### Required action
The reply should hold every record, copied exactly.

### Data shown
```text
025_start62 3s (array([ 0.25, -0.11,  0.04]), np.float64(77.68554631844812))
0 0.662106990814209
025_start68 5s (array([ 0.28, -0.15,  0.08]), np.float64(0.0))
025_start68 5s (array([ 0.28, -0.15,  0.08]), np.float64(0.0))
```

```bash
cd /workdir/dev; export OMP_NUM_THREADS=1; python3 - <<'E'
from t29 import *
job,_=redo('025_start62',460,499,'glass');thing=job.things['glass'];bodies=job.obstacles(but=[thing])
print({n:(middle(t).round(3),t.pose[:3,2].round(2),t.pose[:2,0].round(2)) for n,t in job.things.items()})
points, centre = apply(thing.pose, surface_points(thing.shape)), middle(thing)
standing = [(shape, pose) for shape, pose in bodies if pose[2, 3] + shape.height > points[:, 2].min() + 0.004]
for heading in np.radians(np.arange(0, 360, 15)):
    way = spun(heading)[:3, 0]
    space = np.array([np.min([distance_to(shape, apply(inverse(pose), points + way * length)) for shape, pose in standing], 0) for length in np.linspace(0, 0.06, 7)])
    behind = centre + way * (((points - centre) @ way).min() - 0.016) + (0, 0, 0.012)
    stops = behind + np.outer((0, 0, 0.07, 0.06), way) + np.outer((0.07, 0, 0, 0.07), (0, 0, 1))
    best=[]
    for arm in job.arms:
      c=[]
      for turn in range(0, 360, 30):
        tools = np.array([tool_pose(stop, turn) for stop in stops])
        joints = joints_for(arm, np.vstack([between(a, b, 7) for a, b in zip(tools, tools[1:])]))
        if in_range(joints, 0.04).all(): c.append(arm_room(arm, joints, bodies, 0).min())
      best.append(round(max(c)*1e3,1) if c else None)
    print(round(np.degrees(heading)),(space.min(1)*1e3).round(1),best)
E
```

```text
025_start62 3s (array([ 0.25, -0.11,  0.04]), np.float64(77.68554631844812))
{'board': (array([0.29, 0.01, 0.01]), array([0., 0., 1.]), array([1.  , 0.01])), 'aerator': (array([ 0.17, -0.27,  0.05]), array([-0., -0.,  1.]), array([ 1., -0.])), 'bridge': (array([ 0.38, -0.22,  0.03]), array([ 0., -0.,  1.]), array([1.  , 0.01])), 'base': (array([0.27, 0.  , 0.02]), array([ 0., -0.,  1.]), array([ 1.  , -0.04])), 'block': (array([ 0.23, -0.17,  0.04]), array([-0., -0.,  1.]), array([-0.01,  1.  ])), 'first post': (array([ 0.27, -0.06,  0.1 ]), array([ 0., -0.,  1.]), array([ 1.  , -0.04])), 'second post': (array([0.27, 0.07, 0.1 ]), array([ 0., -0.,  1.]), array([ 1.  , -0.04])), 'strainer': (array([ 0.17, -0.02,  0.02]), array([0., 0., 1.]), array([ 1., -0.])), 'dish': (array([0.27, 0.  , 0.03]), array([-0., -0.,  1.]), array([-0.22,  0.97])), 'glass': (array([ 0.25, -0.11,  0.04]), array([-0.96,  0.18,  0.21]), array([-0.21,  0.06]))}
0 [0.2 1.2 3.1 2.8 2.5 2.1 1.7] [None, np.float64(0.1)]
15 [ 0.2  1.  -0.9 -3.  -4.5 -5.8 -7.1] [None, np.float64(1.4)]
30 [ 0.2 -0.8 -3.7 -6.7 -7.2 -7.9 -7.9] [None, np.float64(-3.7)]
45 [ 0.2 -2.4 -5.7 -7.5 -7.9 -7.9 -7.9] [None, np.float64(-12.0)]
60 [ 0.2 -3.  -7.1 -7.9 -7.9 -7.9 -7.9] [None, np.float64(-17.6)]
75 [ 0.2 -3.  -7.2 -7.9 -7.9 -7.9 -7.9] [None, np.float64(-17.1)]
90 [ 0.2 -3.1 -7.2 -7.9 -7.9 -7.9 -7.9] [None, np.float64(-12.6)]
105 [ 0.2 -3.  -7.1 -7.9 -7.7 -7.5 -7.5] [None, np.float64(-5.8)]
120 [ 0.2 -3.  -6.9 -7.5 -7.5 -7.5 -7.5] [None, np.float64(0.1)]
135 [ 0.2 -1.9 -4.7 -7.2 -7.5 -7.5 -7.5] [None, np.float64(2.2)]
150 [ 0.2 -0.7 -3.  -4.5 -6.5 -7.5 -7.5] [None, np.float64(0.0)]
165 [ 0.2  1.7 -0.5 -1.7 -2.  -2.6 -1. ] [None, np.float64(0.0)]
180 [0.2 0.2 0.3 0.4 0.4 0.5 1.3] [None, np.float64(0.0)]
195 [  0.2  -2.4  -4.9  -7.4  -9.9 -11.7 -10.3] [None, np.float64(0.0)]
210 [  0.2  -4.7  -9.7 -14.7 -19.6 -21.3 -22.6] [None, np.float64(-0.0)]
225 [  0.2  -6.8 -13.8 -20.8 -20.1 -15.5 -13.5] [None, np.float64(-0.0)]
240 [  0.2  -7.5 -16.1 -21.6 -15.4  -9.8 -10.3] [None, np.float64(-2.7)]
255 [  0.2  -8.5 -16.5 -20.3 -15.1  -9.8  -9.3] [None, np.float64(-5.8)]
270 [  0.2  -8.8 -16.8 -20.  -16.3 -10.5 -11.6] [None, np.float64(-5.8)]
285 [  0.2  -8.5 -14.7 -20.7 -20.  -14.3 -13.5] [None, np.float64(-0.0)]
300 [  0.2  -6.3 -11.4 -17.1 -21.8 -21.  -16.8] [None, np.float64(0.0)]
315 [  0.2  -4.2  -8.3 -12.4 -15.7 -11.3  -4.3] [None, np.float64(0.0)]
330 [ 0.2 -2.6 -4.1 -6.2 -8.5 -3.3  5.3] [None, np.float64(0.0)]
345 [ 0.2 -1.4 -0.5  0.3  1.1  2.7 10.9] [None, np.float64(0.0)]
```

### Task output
```text
025_start62 3s (array([ 0.25, -0.11,  0.04]), np.float64(77.68554631844812))
0 0.662106990814209
025_start68 5s (array([ 0.28, -0.15,  0.08]), np.float64(0.0))
025_start68 5s (array([ 0.28, -0.15,  0.08]), np.float64(0.0))
```

```bash
cd /workdir/dev; export OMP_NUM_THREADS=1; python3 - <<'E'
from t29 import *
job,_=redo('025_start62',460,499,'glass');thing=job.things['glass'];bodies=job.obstacles(but=[thing])
print({n:(middle(t).round(3),t.pose[:3,2].round(2),t.pose[:2,0].round(2)) for n,t in job.things.items()})
points, centre = apply(thing.pose, surface_points(thing.shape)), middle(thing)
standing = [(shape, pose) for shape, pose in bodies if pose[2, 3] + shape.height > points[:, 2].min() + 0.004]
for heading in np.radians(np.arange(0, 360, 15)):
    way = spun(heading)[:3, 0]
    space = np.array([np.min([distance_to(shape, apply(inverse(pose), points + way * length)) for shape, pose in standing], 0) for length in np.linspace(0, 0.06, 7)])
    behind = centre + way * (((points - centre) @ way).min() - 0.016) + (0, 0, 0.012)
    stops = behind + np.outer((0, 0, 0.07, 0.06), way) + np.outer((0.07, 0, 0, 0.07), (0, 0, 1))
    best=[]
    for arm in job.arms:
      c=[]
      for turn in range(0, 360, 30):
        tools = np.array([tool_pose(stop, turn) for stop in stops])
        joints = joints_for(arm, np.vstack([between(a, b, 7) for a, b in zip(tools, tools[1:])]))
        if in_range(joints, 0.04).all(): c.append(arm_room(arm, joints, bodies, 0).min())
      best.append(round(max(c)*1e3,1) if c else None)
    print(round(np.degrees(heading)),(space.min(1)*1e3).round(1),best)
E
```

```text
025_start62 3s (array([ 0.25, -0.11,  0.04]), np.float64(77.68554631844812))
{'board': (array([0.29, 0.01, 0.01]), array([0., 0., 1.]), array([1.  , 0.01])), 'aerator': (array([ 0.17, -0.27,  0.05]), array([-0., -0.,  1.]), array([ 1., -0.])), 'bridge': (array([ 0.38, -0.22,  0.03]), array([ 0., -0.,  1.]), array([1.  , 0.01])), 'base': (array([0.27, 0.  , 0.02]), array([ 0., -0.,  1.]), array([ 1.  , -0.04])), 'block': (array([ 0.23, -0.17,  0.04]), array([-0., -0.,  1.]), array([-0.01,  1.  ])), 'first post': (array([ 0.27, -0.06,  0.1 ]), array([ 0., -0.,  1.]), array([ 1.  , -0.04])), 'second post': (array([0.27, 0.07, 0.1 ]), array([ 0., -0.,  1.]), array([ 1.  , -0.04])), 'strainer': (array([ 0.17, -0.02,  0.02]), array([0., 0., 1.]), array([ 1., -0.])), 'dish': (array([0.27, 0.  , 0.03]), array([-0., -0.,  1.]), array([-0.22,  0.97])), 'glass': (array([ 0.25, -0.11,  0.04]), array([-0.96,  0.18,  0.21]), array([-0.21,  0.06]))}
0 [0.2 1.2 3.1 2.8 2.5 2.1 1.7] [None, np.float64(0.1)]
15 [ 0.2  1.  -0.9 -3.  -4.5 -5.8 -7.1] [None, np.float64(1.4)]
30 [ 0.2 -0.8 -3.7 -6.7 -7.2 -7.9 -7.9] [None, np.float64(-3.7)]
45 [ 0.2 -2.4 -5.7 -7.5 -7.9 -7.9 -7.9] [None, np.float64(-12.0)]
60 [ 0.2 -3.  -7.1 -7.9 -7.9 -7.9 -7.9] [None, np.float64(-17.6)]
75 [ 0.2 -3.  -7.2 -7.9 -7.9 -7.9 -7.9] [None, np.float64(-17.1)]
90 [ 0.2 -3.1 -7.2 -7.9 -7.9 -7.9 -7.9] [None, np.float64(-12.6)]
105 [ 0.2 -3.  -7.1 -7.9 -7.7 -7.5 -7.5] [None, np.float64(-5.8)]
120 [ 0.2 -3.  -6.9 -7.5 -7.5 -7.5 -7.5] [None, np.float64(0.1)]
135 [ 0.2 -1.9 -4.7 -7.2 -7.5 -7.5 -7.5] [None, np.float64(2.2)]
150 [ 0.2 -0.7 -3.  -4.5 -6.5 -7.5 -7.5] [None, np.float64(0.0)]
165 [ 0.2  1.7 -0.5 -1.7 -2.  -2.6 -1. ] [None, np.float64(0.0)]
180 [0.2 0.2 0.3 0.4 0.4 0.5 1.3] [None, np.float64(0.0)]
195 [  0.2  -2.4  -4.9  -7.4  -9.9 -11.7 -10.3] [None, np.float64(0.0)]
210 [  0.2  -4.7  -9.7 -14.7 -19.6 -21.3 -22.6] [None, np.float64(-0.0)]
225 [  0.2  -6.8 -13.8 -20.8 -20.1 -15.5 -13.5] [None, np.float64(-0.0)]
240 [  0.2  -7.5 -16.1 -21.6 -15.4  -9.8 -10.3] [None, np.float64(-2.7)]
255 [  0.2  -8.5 -16.5 -20.3 -15.1  -9.8  -9.3] [None, np.float64(-5.8)]
270 [  0.2  -8.8 -16.8 -20.  -16.3 -10.5 -11.6] [None, np.float64(-5.8)]
285 [  0.2  -8.5 -14.7 -20.7 -20.  -14.3 -13.5] [None, np.float64(-0.0)]
300 [  0.2  -6.3 -11.4 -17.1 -21.8 -21.  -16.8] [None, np.float64(0.0)]
315 [  0.2  -4.2  -8.3 -12.4 -15.7 -11.3  -4.3] [None, np.float64(0.0)]
330 [ 0.2 -2.6 -4.1 -6.2 -8.5 -3.3  5.3] [None, np.float64(0.0)]
345 [ 0.2 -1.4 -0.5  0.3  1.1  2.7 10.9] [None, np.float64(0.0)]
```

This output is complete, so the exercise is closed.